When one change requires modifying many classes at once, it indicates poor cohesion. The fix is usually to consolidate related behavior into one class (the inverse of SRP violations - this is under-cohesion, not over-responsibility).

Composition Over Inheritance

A common design guideline: prefer composition (has-a) over inheritance (is-a) when in doubt.

# Inheritance risk: tight coupling, fragile base class problem
class Car(Vehicle):   # what if Vehicle changes?

# Composition: loose coupling
class Car:
    def __init__(self, engine, transmission):
        self.engine = engine         # has-an Engine
        self.transmission = transmission  # has-a Transmission

Prefer inheritance only when LSP is cleanly satisfied and the is-a relationship is genuinely stable.

The Classic LSP Violation: Rectangle and Square

The most-asked Liskov Substitution question is the Rectangle/Square problem.
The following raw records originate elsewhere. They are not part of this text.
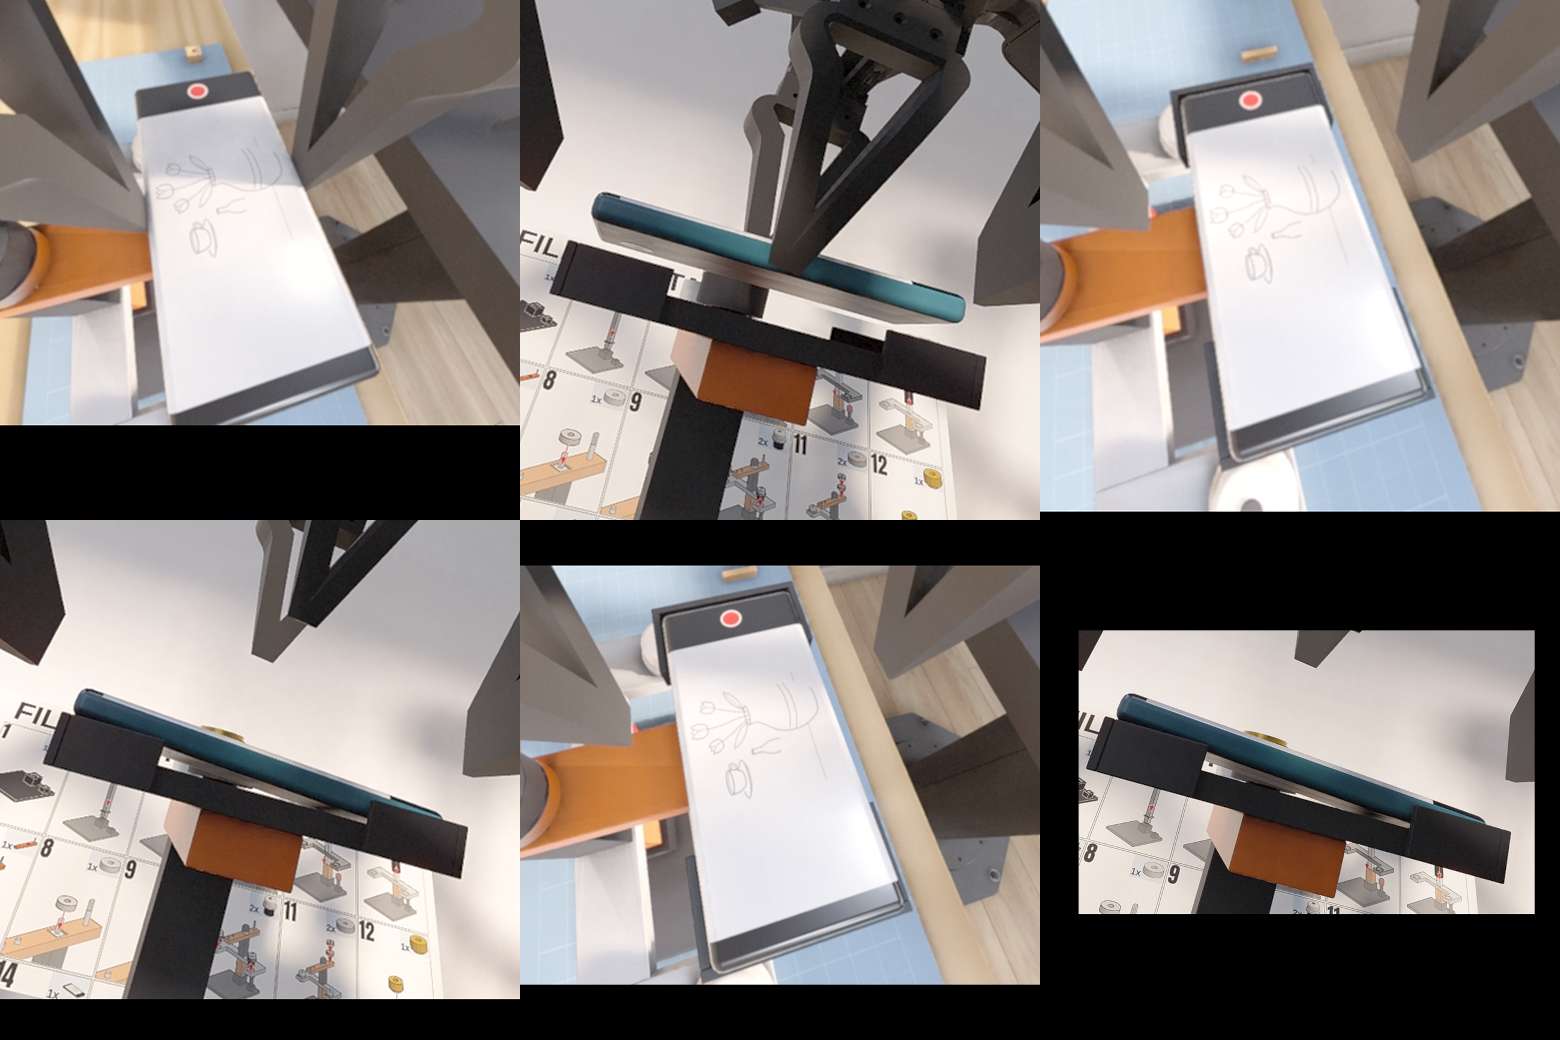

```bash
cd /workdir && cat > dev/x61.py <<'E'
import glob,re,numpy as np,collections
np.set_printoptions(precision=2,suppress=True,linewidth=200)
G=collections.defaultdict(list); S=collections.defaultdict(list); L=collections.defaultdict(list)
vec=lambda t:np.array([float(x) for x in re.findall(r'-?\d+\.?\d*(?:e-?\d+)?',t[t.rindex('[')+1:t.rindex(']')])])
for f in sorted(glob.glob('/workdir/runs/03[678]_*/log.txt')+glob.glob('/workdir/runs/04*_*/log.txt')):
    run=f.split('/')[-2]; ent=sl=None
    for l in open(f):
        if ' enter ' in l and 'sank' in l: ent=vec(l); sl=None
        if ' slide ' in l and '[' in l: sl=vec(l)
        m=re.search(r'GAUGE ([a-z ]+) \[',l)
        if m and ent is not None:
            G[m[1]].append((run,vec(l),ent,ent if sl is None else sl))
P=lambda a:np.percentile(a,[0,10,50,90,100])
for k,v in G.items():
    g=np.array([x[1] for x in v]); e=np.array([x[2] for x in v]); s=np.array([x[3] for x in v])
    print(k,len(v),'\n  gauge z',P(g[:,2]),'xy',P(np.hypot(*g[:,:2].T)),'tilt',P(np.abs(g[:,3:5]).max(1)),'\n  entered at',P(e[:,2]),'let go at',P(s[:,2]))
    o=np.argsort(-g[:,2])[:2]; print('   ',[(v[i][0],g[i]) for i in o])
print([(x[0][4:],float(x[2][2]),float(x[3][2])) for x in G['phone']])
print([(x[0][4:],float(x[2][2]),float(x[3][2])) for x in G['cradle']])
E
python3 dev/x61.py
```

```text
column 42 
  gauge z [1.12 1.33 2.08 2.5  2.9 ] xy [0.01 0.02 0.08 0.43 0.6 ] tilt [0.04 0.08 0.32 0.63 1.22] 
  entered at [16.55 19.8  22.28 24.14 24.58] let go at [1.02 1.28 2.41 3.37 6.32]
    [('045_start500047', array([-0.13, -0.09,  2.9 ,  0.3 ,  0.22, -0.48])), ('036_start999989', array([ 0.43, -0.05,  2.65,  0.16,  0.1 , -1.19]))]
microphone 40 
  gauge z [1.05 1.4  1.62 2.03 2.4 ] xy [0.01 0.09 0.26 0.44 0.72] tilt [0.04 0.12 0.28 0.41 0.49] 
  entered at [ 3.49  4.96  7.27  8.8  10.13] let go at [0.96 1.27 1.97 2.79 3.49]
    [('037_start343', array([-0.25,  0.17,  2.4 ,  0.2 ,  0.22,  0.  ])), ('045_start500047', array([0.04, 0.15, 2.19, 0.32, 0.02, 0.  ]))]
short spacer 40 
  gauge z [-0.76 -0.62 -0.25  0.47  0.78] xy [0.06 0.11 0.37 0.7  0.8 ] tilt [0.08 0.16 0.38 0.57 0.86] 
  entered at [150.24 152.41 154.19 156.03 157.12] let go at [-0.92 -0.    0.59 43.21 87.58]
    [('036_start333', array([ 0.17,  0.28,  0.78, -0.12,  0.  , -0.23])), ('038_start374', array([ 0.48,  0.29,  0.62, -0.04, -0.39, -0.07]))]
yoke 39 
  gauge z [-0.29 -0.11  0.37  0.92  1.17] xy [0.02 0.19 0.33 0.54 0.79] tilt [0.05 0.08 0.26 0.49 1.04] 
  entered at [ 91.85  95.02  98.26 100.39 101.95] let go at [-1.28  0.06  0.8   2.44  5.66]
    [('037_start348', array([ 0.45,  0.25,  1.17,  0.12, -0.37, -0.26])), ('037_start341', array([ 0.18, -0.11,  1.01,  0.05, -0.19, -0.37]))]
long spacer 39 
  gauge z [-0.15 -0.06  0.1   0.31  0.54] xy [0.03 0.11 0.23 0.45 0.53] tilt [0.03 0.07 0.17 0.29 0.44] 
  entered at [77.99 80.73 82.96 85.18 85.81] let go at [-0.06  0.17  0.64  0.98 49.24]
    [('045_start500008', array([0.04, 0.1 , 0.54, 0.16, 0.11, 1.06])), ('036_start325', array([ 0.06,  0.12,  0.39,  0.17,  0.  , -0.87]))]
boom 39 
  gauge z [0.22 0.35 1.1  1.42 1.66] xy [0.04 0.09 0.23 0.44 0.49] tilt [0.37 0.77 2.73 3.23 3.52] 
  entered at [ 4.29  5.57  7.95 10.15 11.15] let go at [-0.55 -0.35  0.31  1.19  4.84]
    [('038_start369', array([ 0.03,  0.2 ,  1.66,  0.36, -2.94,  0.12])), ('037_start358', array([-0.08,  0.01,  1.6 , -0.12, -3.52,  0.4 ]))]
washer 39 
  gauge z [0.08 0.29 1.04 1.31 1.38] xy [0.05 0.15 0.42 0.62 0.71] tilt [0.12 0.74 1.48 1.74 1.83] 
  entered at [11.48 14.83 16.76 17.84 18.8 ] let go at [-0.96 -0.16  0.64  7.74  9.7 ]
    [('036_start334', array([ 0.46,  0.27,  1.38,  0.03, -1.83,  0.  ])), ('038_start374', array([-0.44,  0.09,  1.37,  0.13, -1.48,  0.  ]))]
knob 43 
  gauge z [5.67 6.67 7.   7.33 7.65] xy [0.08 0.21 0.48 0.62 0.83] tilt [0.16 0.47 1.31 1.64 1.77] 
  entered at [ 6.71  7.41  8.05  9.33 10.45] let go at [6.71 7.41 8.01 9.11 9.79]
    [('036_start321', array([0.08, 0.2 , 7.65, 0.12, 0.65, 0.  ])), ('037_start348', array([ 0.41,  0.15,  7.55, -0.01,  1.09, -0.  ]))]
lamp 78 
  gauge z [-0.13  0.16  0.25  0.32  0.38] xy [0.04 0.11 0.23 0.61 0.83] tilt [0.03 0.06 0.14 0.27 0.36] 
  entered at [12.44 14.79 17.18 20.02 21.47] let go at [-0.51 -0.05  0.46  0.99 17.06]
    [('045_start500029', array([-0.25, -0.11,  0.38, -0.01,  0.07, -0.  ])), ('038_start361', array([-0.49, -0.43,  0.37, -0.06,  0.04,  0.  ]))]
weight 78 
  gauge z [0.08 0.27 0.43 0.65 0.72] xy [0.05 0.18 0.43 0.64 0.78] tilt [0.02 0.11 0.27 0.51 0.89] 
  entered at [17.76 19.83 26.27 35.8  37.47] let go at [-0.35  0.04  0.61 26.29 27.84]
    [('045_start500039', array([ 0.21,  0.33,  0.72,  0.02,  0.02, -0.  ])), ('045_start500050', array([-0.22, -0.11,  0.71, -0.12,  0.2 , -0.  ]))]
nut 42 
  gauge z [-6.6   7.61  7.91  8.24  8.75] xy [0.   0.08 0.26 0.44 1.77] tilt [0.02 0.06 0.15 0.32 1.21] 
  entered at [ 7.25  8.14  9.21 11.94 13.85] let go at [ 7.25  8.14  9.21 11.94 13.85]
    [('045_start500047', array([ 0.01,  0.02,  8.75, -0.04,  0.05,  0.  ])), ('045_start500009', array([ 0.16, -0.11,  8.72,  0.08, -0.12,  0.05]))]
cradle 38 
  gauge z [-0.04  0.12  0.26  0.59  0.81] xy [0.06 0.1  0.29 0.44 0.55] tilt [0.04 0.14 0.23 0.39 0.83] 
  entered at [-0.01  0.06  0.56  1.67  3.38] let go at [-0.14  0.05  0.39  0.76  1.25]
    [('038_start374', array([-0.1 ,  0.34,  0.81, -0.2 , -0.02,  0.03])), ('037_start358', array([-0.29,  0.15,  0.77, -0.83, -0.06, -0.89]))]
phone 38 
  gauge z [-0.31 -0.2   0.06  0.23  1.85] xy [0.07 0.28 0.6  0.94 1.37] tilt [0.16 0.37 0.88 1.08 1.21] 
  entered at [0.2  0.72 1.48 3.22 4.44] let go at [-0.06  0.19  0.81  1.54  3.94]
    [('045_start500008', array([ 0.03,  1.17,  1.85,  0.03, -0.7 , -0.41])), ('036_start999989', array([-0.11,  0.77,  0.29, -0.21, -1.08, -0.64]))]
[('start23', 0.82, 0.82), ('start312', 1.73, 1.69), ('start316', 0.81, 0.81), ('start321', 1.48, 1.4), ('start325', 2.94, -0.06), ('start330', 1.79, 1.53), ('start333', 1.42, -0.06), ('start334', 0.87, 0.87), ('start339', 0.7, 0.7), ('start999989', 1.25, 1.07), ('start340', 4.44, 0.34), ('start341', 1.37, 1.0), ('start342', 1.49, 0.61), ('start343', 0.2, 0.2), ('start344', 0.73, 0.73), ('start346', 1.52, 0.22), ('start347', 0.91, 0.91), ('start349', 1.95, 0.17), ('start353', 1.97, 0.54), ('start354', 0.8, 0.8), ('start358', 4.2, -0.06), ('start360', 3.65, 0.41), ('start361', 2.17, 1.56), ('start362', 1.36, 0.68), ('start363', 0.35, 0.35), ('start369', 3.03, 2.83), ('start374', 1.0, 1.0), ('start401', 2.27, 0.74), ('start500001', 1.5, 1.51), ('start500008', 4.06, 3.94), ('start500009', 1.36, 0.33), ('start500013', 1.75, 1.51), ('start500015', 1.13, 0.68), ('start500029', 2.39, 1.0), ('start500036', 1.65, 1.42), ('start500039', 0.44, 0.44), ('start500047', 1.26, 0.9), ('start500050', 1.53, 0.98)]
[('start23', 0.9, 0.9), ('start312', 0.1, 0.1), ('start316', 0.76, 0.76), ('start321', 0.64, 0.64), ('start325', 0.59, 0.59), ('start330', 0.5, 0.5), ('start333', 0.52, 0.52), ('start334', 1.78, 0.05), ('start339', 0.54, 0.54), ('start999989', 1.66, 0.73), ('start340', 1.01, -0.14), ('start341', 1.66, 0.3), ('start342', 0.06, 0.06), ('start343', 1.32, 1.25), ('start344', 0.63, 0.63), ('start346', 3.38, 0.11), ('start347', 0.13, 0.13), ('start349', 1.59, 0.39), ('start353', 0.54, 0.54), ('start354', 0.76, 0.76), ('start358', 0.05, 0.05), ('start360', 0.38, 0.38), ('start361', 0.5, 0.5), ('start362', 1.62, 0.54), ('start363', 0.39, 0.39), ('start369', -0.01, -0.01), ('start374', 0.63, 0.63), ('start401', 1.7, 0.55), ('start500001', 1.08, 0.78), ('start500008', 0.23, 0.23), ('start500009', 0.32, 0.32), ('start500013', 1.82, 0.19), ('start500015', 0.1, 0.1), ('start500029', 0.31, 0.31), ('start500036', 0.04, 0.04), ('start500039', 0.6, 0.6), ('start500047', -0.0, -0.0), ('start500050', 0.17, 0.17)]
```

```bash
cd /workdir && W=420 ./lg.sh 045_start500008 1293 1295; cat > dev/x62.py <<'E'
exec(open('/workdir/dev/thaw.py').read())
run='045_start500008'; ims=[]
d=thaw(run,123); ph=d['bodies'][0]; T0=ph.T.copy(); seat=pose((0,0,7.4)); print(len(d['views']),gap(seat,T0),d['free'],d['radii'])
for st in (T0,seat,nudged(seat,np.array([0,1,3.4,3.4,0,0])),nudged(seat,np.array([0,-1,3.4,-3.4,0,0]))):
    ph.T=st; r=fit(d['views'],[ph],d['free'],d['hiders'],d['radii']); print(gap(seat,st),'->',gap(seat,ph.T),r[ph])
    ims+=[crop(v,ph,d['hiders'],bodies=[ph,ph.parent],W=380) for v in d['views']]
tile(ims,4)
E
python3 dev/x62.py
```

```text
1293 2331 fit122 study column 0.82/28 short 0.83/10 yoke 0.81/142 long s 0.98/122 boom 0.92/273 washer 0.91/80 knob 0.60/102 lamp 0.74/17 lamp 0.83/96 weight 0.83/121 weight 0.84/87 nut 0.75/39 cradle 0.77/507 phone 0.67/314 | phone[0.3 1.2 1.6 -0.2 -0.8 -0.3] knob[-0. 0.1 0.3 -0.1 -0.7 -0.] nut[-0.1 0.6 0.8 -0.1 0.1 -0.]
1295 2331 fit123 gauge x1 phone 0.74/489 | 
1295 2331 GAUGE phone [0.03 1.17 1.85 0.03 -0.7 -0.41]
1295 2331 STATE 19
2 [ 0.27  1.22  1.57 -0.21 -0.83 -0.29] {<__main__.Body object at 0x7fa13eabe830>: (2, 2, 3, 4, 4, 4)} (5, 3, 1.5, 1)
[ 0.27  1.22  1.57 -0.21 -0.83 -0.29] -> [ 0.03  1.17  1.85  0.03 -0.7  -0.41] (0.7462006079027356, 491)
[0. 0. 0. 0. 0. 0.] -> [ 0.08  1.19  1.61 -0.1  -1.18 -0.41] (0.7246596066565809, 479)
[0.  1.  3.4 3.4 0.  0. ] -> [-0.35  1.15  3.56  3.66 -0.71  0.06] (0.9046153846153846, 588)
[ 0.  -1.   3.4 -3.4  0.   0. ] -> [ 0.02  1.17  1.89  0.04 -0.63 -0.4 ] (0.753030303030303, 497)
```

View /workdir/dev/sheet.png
Mathematically a square is a rectangle, so inheritance feels natural. But it breaks substitutability.

# WRONG: Square inherits Rectangle but breaks the contract
class Rectangle:
    def __init__(self, w, h):
        self._w = w
        self._h = h
    def set_width(self, w): self._w = w
    def set_height(self, h): self._h = h
    def area(self): return self._w * self._h

class Square(Rectangle):
    def set_width(self, w):
        self._w = w
        self._h = w        # forced to keep sides equal -> breaks contract
    def set_height(self, h):
        self._w = h
        self._h = h

def stretch_and_check(rect: Rectangle):
    rect.set_width(5)
    rect.set_height(4)
    assert rect.area() == 20    # passes for Rectangle, FAILS for Square (16)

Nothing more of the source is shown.